In one embodiment, the method includes creating a third array of a plurality of column interconnect structures. Further, the method includes coupling one end of the third array of plurality of column interconnect structures to the second heat transfer die layer.

In one embodiment, the method includes coupling a third heat transfer die layer to another end of the third array of plurality of column interconnect structures.

In one embodiment, the method includes coupling the active layer with at least one heat transfer die layer from both sides via the column interconnect structures.

These and other features will become apparent from the following detailed description of illustrative embodiments thereof, which is to be read in connection with the accompanying drawings.

In the following detailed description, numerous specific details are set forth by way of examples to provide a thorough understanding of the relevant teachings.
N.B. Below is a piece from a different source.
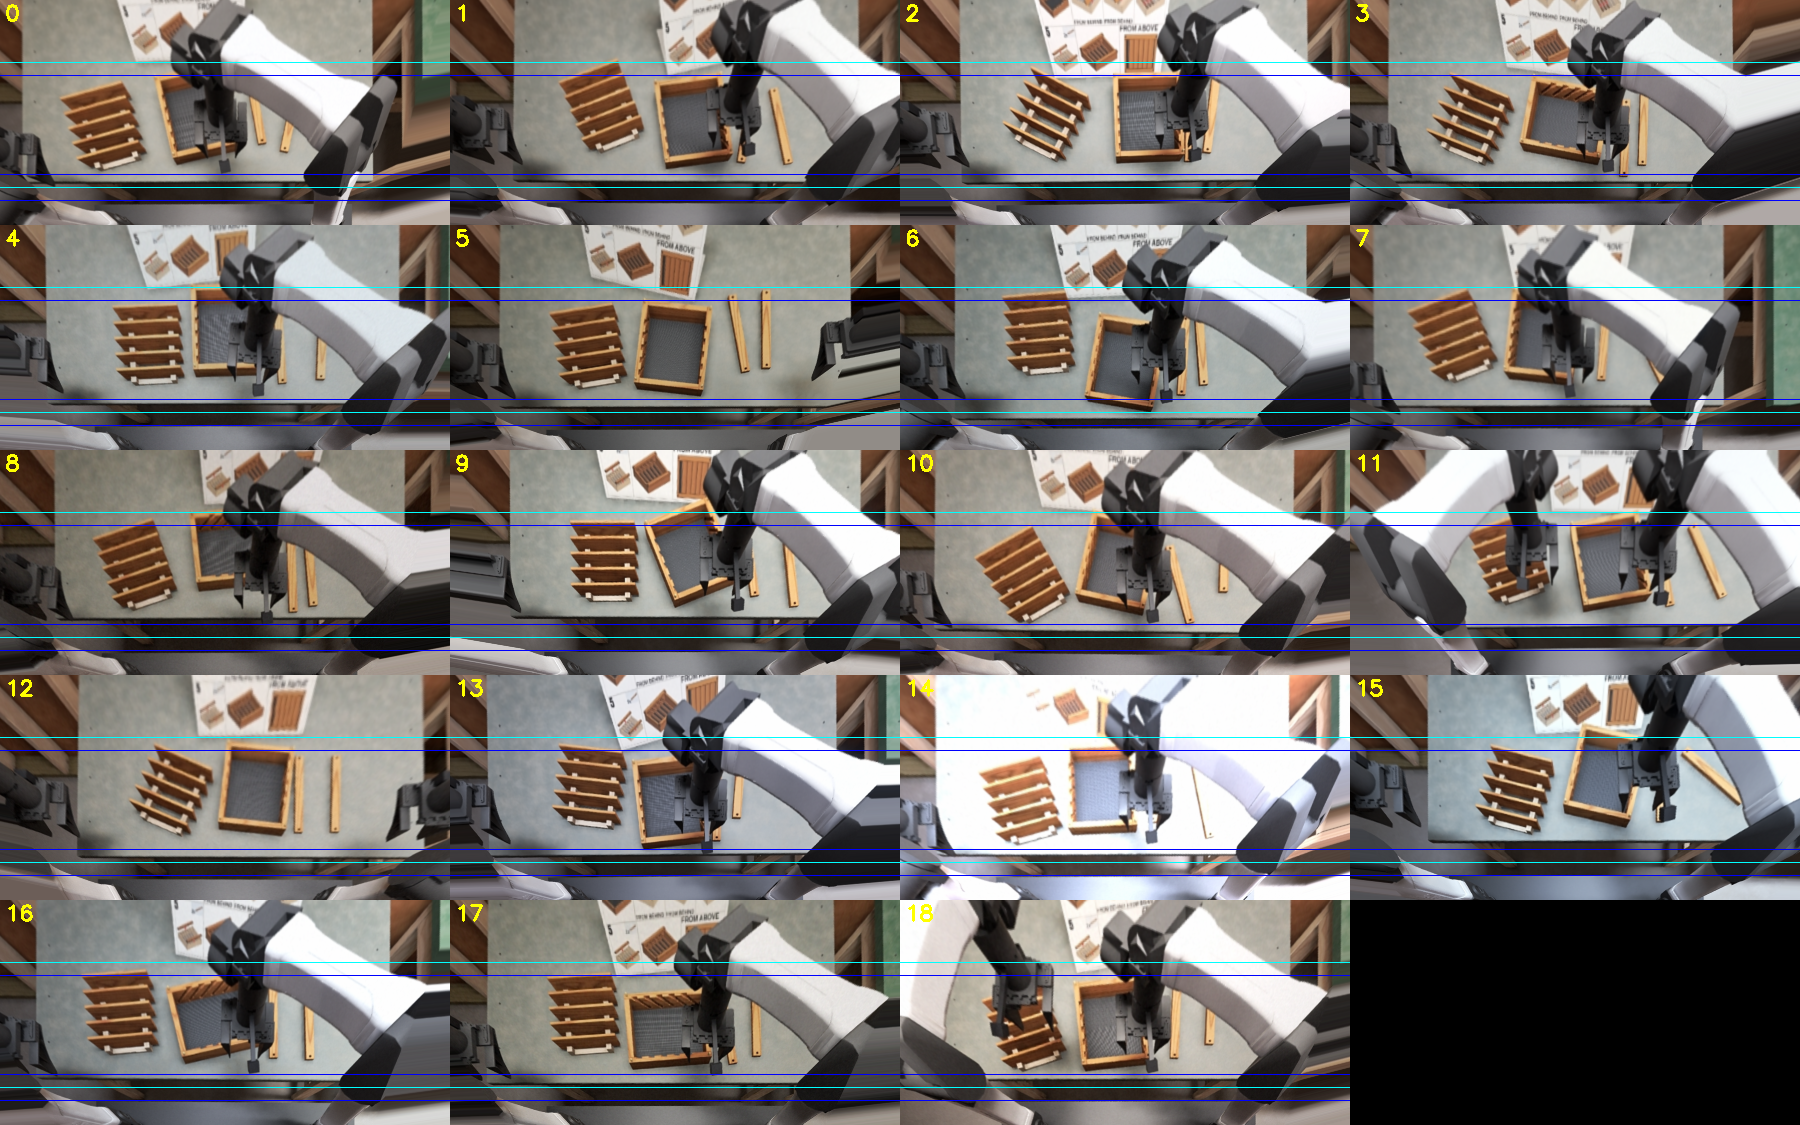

However, it should be apparent that the present teachings may be practiced without such details. In other instances, well-known methods, procedures, components, and/or circuitry have been described at a relatively high-level, without detail, to avoid unnecessarily obscuring aspects of the present teachings.

In one aspect, spatially related terminology such as “front,” “back,” “top,” “bottom,” “beneath,” “below,” “lower,” above,” “upper,” “side,” “left,” “right,” and the like, is used with reference to the orientation of the Figures being described. Since components of embodiments of the disclosure can be positioned in a number of different orientations, the directional terminology is used for purposes of illustration and is in no way limiting. Thus, it will be understood that the spatially relative terminology is intended to encompass different orientations of the device in use or operation in addition to the orientation depicted in the figures. For example, if the device in the figures is turned over, elements described as “below”, or “beneath” other elements or features would then be oriented “above” the other elements or features. Thus, for example, the term “below” can encompass both an orientation that is above, as well as below. The device may be otherwise oriented (rotated 90 degrees or viewed or referenced at other orientations) and the spatially relative descriptors used herein should be interpreted accordingly.

As used herein, the terms “lateral” and “horizontal” describe an orientation parallel to a first surface of a chip.

As used herein, the term “vertical” describes an orientation that is arranged perpendicular to the first surface of a chip, chip carrier, or semiconductor body.

As used herein, the terms “coupled” and/or “electrically coupled” are not meant to mean that the elements must be directly coupled together—intervening elements may be provided between the “coupled” or “electrically coupled” elements. In contrast, if an element is referred to as being “directly connected” or “directly coupled” to another element, there are no intervening elements present.  The term “electrically connected” refers to a low-ohmic electric connection between the elements electrically connected together.

Although the terms first, second, etc. may be used herein to describe various elements, these elements should not be limited by these terms. These terms are only used to distinguish one element from another. For example, a first element could be termed a second element, and, similarly, a second element could be termed a first element, without departing from the scope of example embodiments. As used herein, the term “and/or” includes any and all combinations of one or more of the associated listed items.

Example embodiments are described herein with reference to cross-sectional illustrations that are schematic illustrations of idealized or simplified embodiments (and intermediate structures). As such, variations from the shapes of the illustrations as a result, for example, of manufacturing techniques and/or tolerances, may be expected. Thus, the regions illustrated in the figures are schematic in nature and their shapes do not necessarily illustrate the actual shape of a region of a device and do not limit the scope.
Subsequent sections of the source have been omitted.